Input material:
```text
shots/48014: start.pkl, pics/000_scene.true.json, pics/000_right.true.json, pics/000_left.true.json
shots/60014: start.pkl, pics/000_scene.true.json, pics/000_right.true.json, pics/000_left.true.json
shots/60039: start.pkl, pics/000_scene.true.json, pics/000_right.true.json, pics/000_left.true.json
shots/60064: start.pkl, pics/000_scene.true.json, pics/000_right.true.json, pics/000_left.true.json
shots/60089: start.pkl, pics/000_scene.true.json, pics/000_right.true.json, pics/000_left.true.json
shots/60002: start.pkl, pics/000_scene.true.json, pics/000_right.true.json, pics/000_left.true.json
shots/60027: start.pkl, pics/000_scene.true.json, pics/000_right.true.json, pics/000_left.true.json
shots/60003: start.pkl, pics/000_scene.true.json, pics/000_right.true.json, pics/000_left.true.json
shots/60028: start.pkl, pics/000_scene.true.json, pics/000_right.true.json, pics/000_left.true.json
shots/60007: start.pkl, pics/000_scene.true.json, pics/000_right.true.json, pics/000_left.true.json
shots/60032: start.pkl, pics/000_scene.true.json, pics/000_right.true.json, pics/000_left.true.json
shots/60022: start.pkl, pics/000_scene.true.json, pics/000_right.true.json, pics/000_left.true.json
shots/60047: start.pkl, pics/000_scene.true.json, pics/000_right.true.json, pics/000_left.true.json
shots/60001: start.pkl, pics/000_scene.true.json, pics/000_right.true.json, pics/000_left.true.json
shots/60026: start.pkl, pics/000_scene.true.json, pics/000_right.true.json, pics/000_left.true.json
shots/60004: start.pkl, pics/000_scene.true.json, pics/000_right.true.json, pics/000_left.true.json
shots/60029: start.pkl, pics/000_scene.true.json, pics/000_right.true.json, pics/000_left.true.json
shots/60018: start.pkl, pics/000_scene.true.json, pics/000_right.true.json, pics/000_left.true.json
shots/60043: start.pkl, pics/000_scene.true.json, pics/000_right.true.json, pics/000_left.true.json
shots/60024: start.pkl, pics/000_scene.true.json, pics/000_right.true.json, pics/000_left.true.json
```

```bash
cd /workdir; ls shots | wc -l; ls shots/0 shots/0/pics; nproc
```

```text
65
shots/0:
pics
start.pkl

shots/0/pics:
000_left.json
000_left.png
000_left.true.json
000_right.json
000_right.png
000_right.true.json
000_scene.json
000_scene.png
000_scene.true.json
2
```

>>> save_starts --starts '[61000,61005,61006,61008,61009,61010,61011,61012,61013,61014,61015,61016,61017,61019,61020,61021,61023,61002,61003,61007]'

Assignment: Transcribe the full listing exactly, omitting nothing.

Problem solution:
```text
shots/48014: start.pkl, pics/000_scene.true.json, pics/000_right.true.json, pics/000_left.true.json
shots/60014: start.pkl, pics/000_scene.true.json, pics/000_right.true.json, pics/000_left.true.json
shots/60039: start.pkl, pics/000_scene.true.json, pics/000_right.true.json, pics/000_left.true.json
shots/60064: start.pkl, pics/000_scene.true.json, pics/000_right.true.json, pics/000_left.true.json
shots/60089: start.pkl, pics/000_scene.true.json, pics/000_right.true.json, pics/000_left.true.json
shots/60002: start.pkl, pics/000_scene.true.json, pics/000_right.true.json, pics/000_left.true.json
shots/60027: start.pkl, pics/000_scene.true.json, pics/000_right.true.json, pics/000_left.true.json
shots/60003: start.pkl, pics/000_scene.true.json, pics/000_right.true.json, pics/000_left.true.json
shots/60028: start.pkl, pics/000_scene.true.json, pics/000_right.true.json, pics/000_left.true.json
shots/60007: start.pkl, pics/000_scene.true.json, pics/000_right.true.json, pics/000_left.true.json
shots/60032: start.pkl, pics/000_scene.true.json, pics/000_right.true.json, pics/000_left.true.json
shots/60022: start.pkl, pics/000_scene.true.json, pics/000_right.true.json, pics/000_left.true.json
shots/60047: start.pkl, pics/000_scene.true.json, pics/000_right.true.json, pics/000_left.true.json
shots/60001: start.pkl, pics/000_scene.true.json, pics/000_right.true.json, pics/000_left.true.json
shots/60026: start.pkl, pics/000_scene.true.json, pics/000_right.true.json, pics/000_left.true.json
shots/60004: start.pkl, pics/000_scene.true.json, pics/000_right.true.json, pics/000_left.true.json
shots/60029: start.pkl, pics/000_scene.true.json, pics/000_right.true.json, pics/000_left.true.json
shots/60018: start.pkl, pics/000_scene.true.json, pics/000_right.true.json, pics/000_left.true.json
shots/60043: start.pkl, pics/000_scene.true.json, pics/000_right.true.json, pics/000_left.true.json
shots/60024: start.pkl, pics/000_scene.true.json, pics/000_right.true.json, pics/000_left.true.json
```

```bash
cd /workdir; ls shots | wc -l; ls shots/0 shots/0/pics; nproc
```

```text
65
shots/0:
pics
start.pkl

shots/0/pics:
000_left.json
000_left.png
000_left.true.json
000_right.json
000_right.png
000_right.true.json
000_scene.json
000_scene.png
000_scene.true.json
2
```

>>> save_starts --starts '[61000,61005,61006,61008,61009,61010,61011,61012,61013,61014,61015,61016,61017,61019,61020,61021,61023,61002,61003,61007]'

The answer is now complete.